Epidemiologie van HPV-infectie
Het papillomavirus veroorzaakt een van de meest wijdverbreide seksueel overdraagbare infecties bij vrouwen en bij mannen.
Bij 1 op de 3 jonge vrouwen komt een infectie met het papillomavirus vaak voor bij het begin van hun seksueel actief leven (tussen de leeftijd van 18 en 25 jaar). Het risico op infectie neemt af met de jaren en is groter bij jonge vrouwen die seksueel actief zijn en kleiner bij mannen. Toch komt ongeveer 70-80% van de seksueel actieve bevolking ooit in contact met het papillomavirus.

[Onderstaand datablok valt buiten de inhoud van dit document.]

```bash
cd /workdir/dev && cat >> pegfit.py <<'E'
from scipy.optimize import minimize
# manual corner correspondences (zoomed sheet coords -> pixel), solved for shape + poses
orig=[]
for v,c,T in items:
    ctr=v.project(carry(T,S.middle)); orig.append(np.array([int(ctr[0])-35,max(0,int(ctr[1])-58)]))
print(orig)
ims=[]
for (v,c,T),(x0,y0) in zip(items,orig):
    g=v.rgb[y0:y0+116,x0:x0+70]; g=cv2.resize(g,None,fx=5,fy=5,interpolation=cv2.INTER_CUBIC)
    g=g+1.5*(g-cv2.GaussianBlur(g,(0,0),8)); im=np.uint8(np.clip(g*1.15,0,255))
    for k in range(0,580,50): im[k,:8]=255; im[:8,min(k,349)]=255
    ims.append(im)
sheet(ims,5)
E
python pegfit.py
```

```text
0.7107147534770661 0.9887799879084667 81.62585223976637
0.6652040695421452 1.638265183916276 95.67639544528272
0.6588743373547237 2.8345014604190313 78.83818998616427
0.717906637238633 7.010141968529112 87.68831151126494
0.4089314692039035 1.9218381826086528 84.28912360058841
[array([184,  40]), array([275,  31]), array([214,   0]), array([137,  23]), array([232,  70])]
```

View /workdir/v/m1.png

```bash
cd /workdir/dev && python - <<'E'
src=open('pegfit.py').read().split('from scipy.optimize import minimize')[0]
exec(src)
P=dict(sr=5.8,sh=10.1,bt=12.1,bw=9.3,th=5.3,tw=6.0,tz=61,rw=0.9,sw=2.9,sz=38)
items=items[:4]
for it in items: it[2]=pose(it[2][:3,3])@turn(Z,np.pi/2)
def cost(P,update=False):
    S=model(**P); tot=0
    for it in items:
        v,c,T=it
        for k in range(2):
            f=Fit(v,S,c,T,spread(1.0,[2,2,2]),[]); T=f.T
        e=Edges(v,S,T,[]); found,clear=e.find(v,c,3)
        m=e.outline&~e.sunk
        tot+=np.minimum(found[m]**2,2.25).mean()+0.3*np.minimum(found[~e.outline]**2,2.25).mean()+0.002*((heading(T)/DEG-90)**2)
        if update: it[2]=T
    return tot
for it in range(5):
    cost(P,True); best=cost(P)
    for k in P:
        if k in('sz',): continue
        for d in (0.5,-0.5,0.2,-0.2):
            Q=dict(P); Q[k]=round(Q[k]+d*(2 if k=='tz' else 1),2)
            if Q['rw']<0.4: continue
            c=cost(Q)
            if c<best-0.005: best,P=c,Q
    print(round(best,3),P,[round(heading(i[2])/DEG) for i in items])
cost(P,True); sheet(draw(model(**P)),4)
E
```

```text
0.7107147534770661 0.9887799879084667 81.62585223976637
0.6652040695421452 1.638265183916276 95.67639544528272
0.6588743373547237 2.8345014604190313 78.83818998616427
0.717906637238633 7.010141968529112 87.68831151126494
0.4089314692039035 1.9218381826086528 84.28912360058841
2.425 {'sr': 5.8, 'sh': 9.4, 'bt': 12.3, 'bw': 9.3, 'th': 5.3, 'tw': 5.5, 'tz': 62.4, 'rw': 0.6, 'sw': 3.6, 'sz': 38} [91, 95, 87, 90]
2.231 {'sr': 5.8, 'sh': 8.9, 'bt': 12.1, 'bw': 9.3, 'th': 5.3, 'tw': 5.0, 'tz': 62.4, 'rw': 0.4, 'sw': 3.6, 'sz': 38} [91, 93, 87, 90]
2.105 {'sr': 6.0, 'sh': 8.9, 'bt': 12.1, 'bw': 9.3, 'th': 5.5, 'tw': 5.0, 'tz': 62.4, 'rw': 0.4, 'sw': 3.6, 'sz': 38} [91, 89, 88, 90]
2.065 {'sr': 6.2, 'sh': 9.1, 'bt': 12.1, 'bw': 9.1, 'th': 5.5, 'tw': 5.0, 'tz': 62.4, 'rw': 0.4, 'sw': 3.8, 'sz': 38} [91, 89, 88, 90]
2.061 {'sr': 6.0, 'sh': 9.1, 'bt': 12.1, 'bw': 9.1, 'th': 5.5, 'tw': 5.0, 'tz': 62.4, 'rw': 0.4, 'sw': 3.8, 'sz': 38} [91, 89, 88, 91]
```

In 90% van de gevallen verdwijnen infecties met het papillomavirus spontaan na 2 tot 3 jaar. Bij 3 tot 10% van de vrouwen zal het virus persisteren en ontstaat er een precancereuze cervicale intra-epitheliale (CIN) laesie, een voorloper van baarmoederhalskanker. Tussen het begin van een oncogene HPV-infectie en het ontstaan van laesies of baarmoederhalskanker kunnen meerdere jaren verstrijken.
In België staat baarmoederhalskanker op de 8e plaats in de lijst met kankers die het vaakst voorkomen bij vrouwen. Jaarlijks worden ongeveer 650 gevallen van invasieve baarmoederhalskanker vastgesteld en ongeveer 200 vrouwen overlijden eraan (1).